= Zevs Cosmos =

Canadian social nudity activist

Zevs Cosmos (also found as Zeus) (born Esyedepeea Aesfyza) is a Canadian social nudity activist and the founder of the Nudist Christian Church of the Blessed Virgin Jesus (NCCBVJ).

== Early activism ==

"Zevs Cosmos" appeared at Iowa State University around 1982, often preaching on central campus, sometimes drawing crowds away from "Brother Jed Smock", another traveling evangelistic preacher who also made regular appearances on campus. During this time, Cosmos would often be seen teaching his ideas about nudism on street corners in Ames, Iowa City, and Des Moines, Iowa. He referred to himself as the "founder and bishop" of the Nudist Christian Church of the Blessed Virgin Jesus. By the end of 1984, he claimed to have attracted 50 followers in Ames.
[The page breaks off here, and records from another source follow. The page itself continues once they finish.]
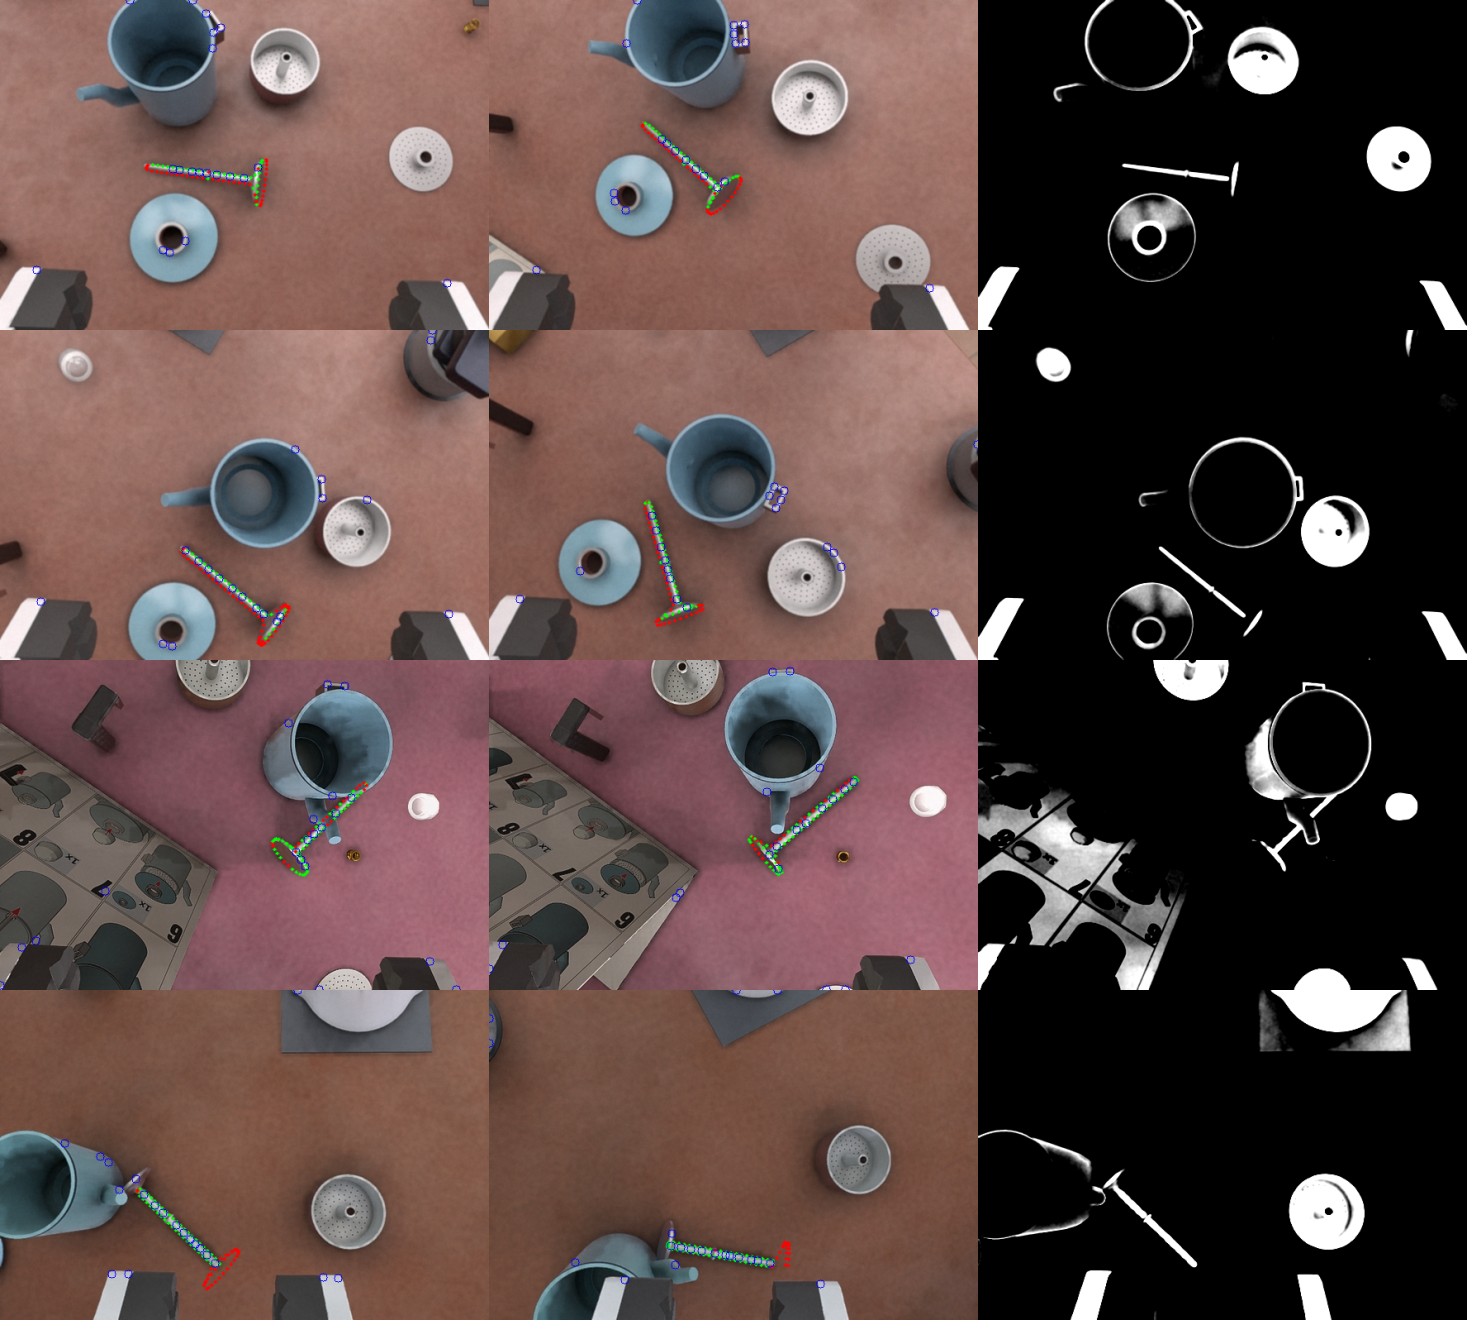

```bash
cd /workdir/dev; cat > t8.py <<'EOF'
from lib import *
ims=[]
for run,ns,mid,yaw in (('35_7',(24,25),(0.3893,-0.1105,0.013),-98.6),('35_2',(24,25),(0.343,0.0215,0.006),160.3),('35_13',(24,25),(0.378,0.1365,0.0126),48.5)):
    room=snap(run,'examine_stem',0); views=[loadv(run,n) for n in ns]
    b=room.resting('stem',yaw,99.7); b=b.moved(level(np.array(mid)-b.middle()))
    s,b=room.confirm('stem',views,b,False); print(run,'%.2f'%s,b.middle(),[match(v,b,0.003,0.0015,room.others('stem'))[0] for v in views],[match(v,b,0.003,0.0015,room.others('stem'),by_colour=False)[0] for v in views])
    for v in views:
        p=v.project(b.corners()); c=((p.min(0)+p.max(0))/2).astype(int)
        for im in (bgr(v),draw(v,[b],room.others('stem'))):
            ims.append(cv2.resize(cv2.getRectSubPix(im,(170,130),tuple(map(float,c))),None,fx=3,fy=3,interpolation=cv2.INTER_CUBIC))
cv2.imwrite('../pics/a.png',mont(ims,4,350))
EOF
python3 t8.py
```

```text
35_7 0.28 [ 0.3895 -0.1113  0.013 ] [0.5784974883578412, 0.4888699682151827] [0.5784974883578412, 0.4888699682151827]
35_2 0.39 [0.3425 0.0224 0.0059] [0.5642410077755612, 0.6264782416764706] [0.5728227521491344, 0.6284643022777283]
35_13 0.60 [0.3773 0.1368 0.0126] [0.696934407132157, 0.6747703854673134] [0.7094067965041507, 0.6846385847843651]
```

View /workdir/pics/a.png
== Nudist Christian Church of the Blessed Virgin Jesus ==

=== Early events ===

Cosmos was referring to himself as the bishop of the NCCBVJ as early as November 1984. In 1985, Cosmos said that God commanded him to travel to the Utah–Arizona border; while in this area, Cosmos says that God and an angel named Ephygeneia appeared to him naked and told him to go to a cave on a nearby ridge. While in the cave, God and the angel appeared again and gave Cosmos a revelation, which Cosmos recorded and named the Book of Zevs (also found as the Book of Zeus). The NCCBVJ teaches that the Book of Zevs is scripture that adds to and complements the Bible.

=== Teachings ===

==== Book of Zevs ====

The Book of Zevs instructs Cosmos to build a nudist community city called "Cosmos", which was to be situated northwest of the Grand Canyon. The book also condemns Mormon fundamentalists near the Utah–Arizona border for their practice of plural marriage and their belief in the inferiority of black people.

==== Other teachings ====

The NCCBVJ teaches that nudity is a foundational state of being for leading a good life. It teaches that problems with sexuality, body image, pornography, and crime would all be solved if society would adopt a nudist lifestyle. Cosmos and the church have also led protests against female genital mutilation and male circumcision, which are viewed as equally undesirable.

== Legal incidents ==

In January 1985, Cosmos was investigated by the American Immigration and Naturalization Service authorities after complaints were made of Cosmos's preaching and sale of pro-nudity bumper stickers and T-shirts on street corners in Ames, Iowa. When it was discovered that Cosmos had exceeded the 6-month stay permitted by his visitor's visa, he was ordered deported to Canada. His appeal to a federal immigration judge was rejected and he was flown to Winnipeg, Manitoba.

On 31 October 1985 Cosmos was stopped by police as he was placing flyers on car windshields near Drake University in Des Moines. The police told him that a city ordinance forbade the distribution of literature in this manner. In December 1985, the Iowa Civil Liberties Union filed suit in the United States District Court for the Southern District of Iowa on behalf of Cosmos, arguing that the ordinance unreasonably limited Cosmos's right to freedom of speech.

In August 2002, police in Washington, D.C. alleged that Cosmos had vandalized the National Mall and President's Park with swastikas and Nazi SS symbols during the American Independence Day weekend in 1999.

On 21 April 2006, Cosmos was arrested in Colorado City, Arizona and charged with being a public nuisance. The police reported that he had been leaving flyers containing nude photographs of himself in residents' mailboxes.